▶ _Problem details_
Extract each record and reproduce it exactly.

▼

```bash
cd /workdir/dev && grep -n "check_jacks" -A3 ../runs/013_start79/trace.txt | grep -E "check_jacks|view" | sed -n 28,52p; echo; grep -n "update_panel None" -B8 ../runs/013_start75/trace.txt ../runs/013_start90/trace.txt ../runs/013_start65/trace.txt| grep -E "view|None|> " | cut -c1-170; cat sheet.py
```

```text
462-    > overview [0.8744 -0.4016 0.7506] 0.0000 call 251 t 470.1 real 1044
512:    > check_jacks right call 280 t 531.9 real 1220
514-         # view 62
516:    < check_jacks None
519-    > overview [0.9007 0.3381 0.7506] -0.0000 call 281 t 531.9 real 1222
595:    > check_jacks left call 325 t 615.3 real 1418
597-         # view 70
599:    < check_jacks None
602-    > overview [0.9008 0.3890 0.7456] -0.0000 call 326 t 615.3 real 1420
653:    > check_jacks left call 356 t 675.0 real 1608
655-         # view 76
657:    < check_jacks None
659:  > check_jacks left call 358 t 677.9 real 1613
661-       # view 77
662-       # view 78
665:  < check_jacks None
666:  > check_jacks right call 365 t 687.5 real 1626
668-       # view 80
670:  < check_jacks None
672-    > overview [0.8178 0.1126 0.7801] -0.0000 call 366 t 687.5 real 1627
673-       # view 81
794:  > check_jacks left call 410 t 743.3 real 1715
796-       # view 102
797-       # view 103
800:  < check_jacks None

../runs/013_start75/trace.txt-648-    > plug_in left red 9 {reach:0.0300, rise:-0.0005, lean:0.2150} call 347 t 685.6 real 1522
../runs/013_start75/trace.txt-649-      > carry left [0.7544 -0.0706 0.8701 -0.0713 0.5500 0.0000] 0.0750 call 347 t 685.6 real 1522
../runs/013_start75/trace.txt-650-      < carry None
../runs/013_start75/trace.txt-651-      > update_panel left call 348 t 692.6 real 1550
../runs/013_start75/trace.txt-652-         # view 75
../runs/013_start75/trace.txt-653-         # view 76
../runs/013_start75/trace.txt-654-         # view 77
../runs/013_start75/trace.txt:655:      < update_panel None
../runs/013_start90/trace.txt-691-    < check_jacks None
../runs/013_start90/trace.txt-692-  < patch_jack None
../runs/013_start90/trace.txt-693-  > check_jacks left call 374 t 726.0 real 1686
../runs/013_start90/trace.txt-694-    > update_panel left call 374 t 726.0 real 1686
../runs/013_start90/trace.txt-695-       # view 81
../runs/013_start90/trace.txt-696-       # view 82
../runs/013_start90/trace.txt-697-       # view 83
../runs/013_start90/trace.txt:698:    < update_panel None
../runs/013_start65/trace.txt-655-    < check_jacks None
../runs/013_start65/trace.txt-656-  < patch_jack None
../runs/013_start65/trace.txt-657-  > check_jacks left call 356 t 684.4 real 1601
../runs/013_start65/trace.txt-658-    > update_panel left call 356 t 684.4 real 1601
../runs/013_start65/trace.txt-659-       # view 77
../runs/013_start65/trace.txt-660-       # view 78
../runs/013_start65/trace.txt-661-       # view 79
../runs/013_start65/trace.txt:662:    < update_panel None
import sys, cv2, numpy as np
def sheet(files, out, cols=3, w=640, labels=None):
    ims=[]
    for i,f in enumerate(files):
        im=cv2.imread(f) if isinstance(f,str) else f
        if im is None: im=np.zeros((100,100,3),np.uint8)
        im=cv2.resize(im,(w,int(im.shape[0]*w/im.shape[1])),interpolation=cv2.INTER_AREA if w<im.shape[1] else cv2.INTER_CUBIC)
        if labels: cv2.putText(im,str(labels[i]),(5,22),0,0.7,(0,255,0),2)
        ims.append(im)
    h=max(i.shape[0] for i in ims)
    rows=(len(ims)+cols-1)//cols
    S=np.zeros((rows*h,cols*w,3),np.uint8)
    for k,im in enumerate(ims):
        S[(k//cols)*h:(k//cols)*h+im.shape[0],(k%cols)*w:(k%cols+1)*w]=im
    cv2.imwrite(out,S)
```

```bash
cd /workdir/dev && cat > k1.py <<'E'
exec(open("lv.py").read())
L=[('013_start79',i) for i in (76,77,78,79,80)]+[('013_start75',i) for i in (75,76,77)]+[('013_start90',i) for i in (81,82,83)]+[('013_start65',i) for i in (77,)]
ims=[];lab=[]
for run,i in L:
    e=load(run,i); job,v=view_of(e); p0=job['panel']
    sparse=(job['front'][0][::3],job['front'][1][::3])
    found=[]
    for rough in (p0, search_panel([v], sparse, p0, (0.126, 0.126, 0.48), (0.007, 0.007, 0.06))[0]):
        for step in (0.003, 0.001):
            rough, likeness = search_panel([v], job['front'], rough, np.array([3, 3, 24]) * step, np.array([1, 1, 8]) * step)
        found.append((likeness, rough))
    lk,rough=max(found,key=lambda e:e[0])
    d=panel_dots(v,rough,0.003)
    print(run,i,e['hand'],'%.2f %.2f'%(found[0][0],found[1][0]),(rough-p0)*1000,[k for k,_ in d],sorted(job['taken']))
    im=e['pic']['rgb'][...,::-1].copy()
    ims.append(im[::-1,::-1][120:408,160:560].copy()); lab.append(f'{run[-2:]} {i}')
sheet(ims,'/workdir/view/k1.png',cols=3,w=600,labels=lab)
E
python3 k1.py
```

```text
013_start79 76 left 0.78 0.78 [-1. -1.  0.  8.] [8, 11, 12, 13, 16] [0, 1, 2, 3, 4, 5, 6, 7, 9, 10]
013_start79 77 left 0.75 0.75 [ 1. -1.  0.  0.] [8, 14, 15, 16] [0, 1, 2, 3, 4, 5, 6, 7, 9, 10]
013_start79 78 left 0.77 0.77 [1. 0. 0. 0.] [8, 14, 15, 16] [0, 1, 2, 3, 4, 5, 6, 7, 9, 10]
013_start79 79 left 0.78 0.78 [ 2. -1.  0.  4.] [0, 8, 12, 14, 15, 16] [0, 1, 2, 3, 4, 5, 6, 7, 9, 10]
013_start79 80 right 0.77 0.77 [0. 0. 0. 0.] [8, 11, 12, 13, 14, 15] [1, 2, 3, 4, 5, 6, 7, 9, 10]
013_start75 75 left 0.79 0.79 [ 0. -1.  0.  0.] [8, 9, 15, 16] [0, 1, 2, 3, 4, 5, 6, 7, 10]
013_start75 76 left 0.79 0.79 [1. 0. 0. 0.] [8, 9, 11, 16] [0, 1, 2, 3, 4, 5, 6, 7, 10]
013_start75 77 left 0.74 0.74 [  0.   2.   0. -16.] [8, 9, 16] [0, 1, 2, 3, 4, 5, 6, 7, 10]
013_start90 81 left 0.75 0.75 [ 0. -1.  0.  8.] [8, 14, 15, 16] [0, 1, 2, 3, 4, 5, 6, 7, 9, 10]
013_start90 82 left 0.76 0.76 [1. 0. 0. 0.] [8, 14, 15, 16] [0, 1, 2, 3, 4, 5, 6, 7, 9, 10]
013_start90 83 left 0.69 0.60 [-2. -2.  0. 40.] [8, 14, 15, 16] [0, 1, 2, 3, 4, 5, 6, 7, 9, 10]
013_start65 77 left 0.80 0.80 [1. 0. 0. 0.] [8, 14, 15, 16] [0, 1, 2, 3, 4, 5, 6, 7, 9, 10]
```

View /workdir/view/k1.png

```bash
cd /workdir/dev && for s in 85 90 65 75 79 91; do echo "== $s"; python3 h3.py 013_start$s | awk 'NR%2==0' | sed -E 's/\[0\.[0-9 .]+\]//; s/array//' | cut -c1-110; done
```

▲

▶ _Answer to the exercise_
```bash
cd /workdir/dev && grep -n "check_jacks" -A3 ../runs/013_start79/trace.txt | grep -E "check_jacks|view" | sed -n 28,52p; echo; grep -n "update_panel None" -B8 ../runs/013_start75/trace.txt ../runs/013_start90/trace.txt ../runs/013_start65/trace.txt| grep -E "view|None|> " | cut -c1-170; cat sheet.py
```

```text
462-    > overview [0.8744 -0.4016 0.7506] 0.0000 call 251 t 470.1 real 1044
512:    > check_jacks right call 280 t 531.9 real 1220
514-         # view 62
516:    < check_jacks None
519-    > overview [0.9007 0.3381 0.7506] -0.0000 call 281 t 531.9 real 1222
595:    > check_jacks left call 325 t 615.3 real 1418
597-         # view 70
599:    < check_jacks None
602-    > overview [0.9008 0.3890 0.7456] -0.0000 call 326 t 615.3 real 1420
653:    > check_jacks left call 356 t 675.0 real 1608
655-         # view 76
657:    < check_jacks None
659:  > check_jacks left call 358 t 677.9 real 1613
661-       # view 77
662-       # view 78
665:  < check_jacks None
666:  > check_jacks right call 365 t 687.5 real 1626
668-       # view 80
670:  < check_jacks None
672-    > overview [0.8178 0.1126 0.7801] -0.0000 call 366 t 687.5 real 1627
673-       # view 81
794:  > check_jacks left call 410 t 743.3 real 1715
796-       # view 102
797-       # view 103
800:  < check_jacks None

../runs/013_start75/trace.txt-648-    > plug_in left red 9 {reach:0.0300, rise:-0.0005, lean:0.2150} call 347 t 685.6 real 1522
../runs/013_start75/trace.txt-649-      > carry left [0.7544 -0.0706 0.8701 -0.0713 0.5500 0.0000] 0.0750 call 347 t 685.6 real 1522
../runs/013_start75/trace.txt-650-      < carry None
../runs/013_start75/trace.txt-651-      > update_panel left call 348 t 692.6 real 1550
../runs/013_start75/trace.txt-652-         # view 75
../runs/013_start75/trace.txt-653-         # view 76
../runs/013_start75/trace.txt-654-         # view 77
../runs/013_start75/trace.txt:655:      < update_panel None
../runs/013_start90/trace.txt-691-    < check_jacks None
../runs/013_start90/trace.txt-692-  < patch_jack None
../runs/013_start90/trace.txt-693-  > check_jacks left call 374 t 726.0 real 1686
../runs/013_start90/trace.txt-694-    > update_panel left call 374 t 726.0 real 1686
../runs/013_start90/trace.txt-695-       # view 81
../runs/013_start90/trace.txt-696-       # view 82
../runs/013_start90/trace.txt-697-       # view 83
../runs/013_start90/trace.txt:698:    < update_panel None
../runs/013_start65/trace.txt-655-    < check_jacks None
../runs/013_start65/trace.txt-656-  < patch_jack None
../runs/013_start65/trace.txt-657-  > check_jacks left call 356 t 684.4 real 1601
../runs/013_start65/trace.txt-658-    > update_panel left call 356 t 684.4 real 1601
../runs/013_start65/trace.txt-659-       # view 77
../runs/013_start65/trace.txt-660-       # view 78
../runs/013_start65/trace.txt-661-       # view 79
../runs/013_start65/trace.txt:662:    < update_panel None
import sys, cv2, numpy as np
def sheet(files, out, cols=3, w=640, labels=None):
    ims=[]
    for i,f in enumerate(files):
        im=cv2.imread(f) if isinstance(f,str) else f
        if im is None: im=np.zeros((100,100,3),np.uint8)
        im=cv2.resize(im,(w,int(im.shape[0]*w/im.shape[1])),interpolation=cv2.INTER_AREA if w<im.shape[1] else cv2.INTER_CUBIC)
        if labels: cv2.putText(im,str(labels[i]),(5,22),0,0.7,(0,255,0),2)
        ims.append(im)
    h=max(i.shape[0] for i in ims)
    rows=(len(ims)+cols-1)//cols
    S=np.zeros((rows*h,cols*w,3),np.uint8)
    for k,im in enumerate(ims):
        S[(k//cols)*h:(k//cols)*h+im.shape[0],(k%cols)*w:(k%cols+1)*w]=im
    cv2.imwrite(out,S)
```

```bash
cd /workdir/dev && cat > k1.py <<'E'
exec(open("lv.py").read())
L=[('013_start79',i) for i in (76,77,78,79,80)]+[('013_start75',i) for i in (75,76,77)]+[('013_start90',i) for i in (81,82,83)]+[('013_start65',i) for i in (77,)]
ims=[];lab=[]
for run,i in L:
    e=load(run,i); job,v=view_of(e); p0=job['panel']
    sparse=(job['front'][0][::3],job['front'][1][::3])
    found=[]
    for rough in (p0, search_panel([v], sparse, p0, (0.126, 0.126, 0.48), (0.007, 0.007, 0.06))[0]):
        for step in (0.003, 0.001):
            rough, likeness = search_panel([v], job['front'], rough, np.array([3, 3, 24]) * step, np.array([1, 1, 8]) * step)
        found.append((likeness, rough))
    lk,rough=max(found,key=lambda e:e[0])
    d=panel_dots(v,rough,0.003)
    print(run,i,e['hand'],'%.2f %.2f'%(found[0][0],found[1][0]),(rough-p0)*1000,[k for k,_ in d],sorted(job['taken']))
    im=e['pic']['rgb'][...,::-1].copy()
    ims.append(im[::-1,::-1][120:408,160:560].copy()); lab.append(f'{run[-2:]} {i}')
sheet(ims,'/workdir/view/k1.png',cols=3,w=600,labels=lab)
E
python3 k1.py
```

```text
013_start79 76 left 0.78 0.78 [-1. -1.  0.  8.] [8, 11, 12, 13, 16] [0, 1, 2, 3, 4, 5, 6, 7, 9, 10]
013_start79 77 left 0.75 0.75 [ 1. -1.  0.  0.] [8, 14, 15, 16] [0, 1, 2, 3, 4, 5, 6, 7, 9, 10]
013_start79 78 left 0.77 0.77 [1. 0. 0. 0.] [8, 14, 15, 16] [0, 1, 2, 3, 4, 5, 6, 7, 9, 10]
013_start79 79 left 0.78 0.78 [ 2. -1.  0.  4.] [0, 8, 12, 14, 15, 16] [0, 1, 2, 3, 4, 5, 6, 7, 9, 10]
013_start79 80 right 0.77 0.77 [0. 0. 0. 0.] [8, 11, 12, 13, 14, 15] [1, 2, 3, 4, 5, 6, 7, 9, 10]
013_start75 75 left 0.79 0.79 [ 0. -1.  0.  0.] [8, 9, 15, 16] [0, 1, 2, 3, 4, 5, 6, 7, 10]
013_start75 76 left 0.79 0.79 [1. 0. 0. 0.] [8, 9, 11, 16] [0, 1, 2, 3, 4, 5, 6, 7, 10]
013_start75 77 left 0.74 0.74 [  0.   2.   0. -16.] [8, 9, 16] [0, 1, 2, 3, 4, 5, 6, 7, 10]
013_start90 81 left 0.75 0.75 [ 0. -1.  0.  8.] [8, 14, 15, 16] [0, 1, 2, 3, 4, 5, 6, 7, 9, 10]
013_start90 82 left 0.76 0.76 [1. 0. 0. 0.] [8, 14, 15, 16] [0, 1, 2, 3, 4, 5, 6, 7, 9, 10]
013_start90 83 left 0.69 0.60 [-2. -2.  0. 40.] [8, 14, 15, 16] [0, 1, 2, 3, 4, 5, 6, 7, 9, 10]
013_start65 77 left 0.80 0.80 [1. 0. 0. 0.] [8, 14, 15, 16] [0, 1, 2, 3, 4, 5, 6, 7, 9, 10]
```

View /workdir/view/k1.png

```bash
cd /workdir/dev && for s in 85 90 65 75 79 91; do echo "== $s"; python3 h3.py 013_start$s | awk 'NR%2==0' | sed -E 's/\[0\.[0-9 .]+\]//; s/array//' | cut -c1-110; done
```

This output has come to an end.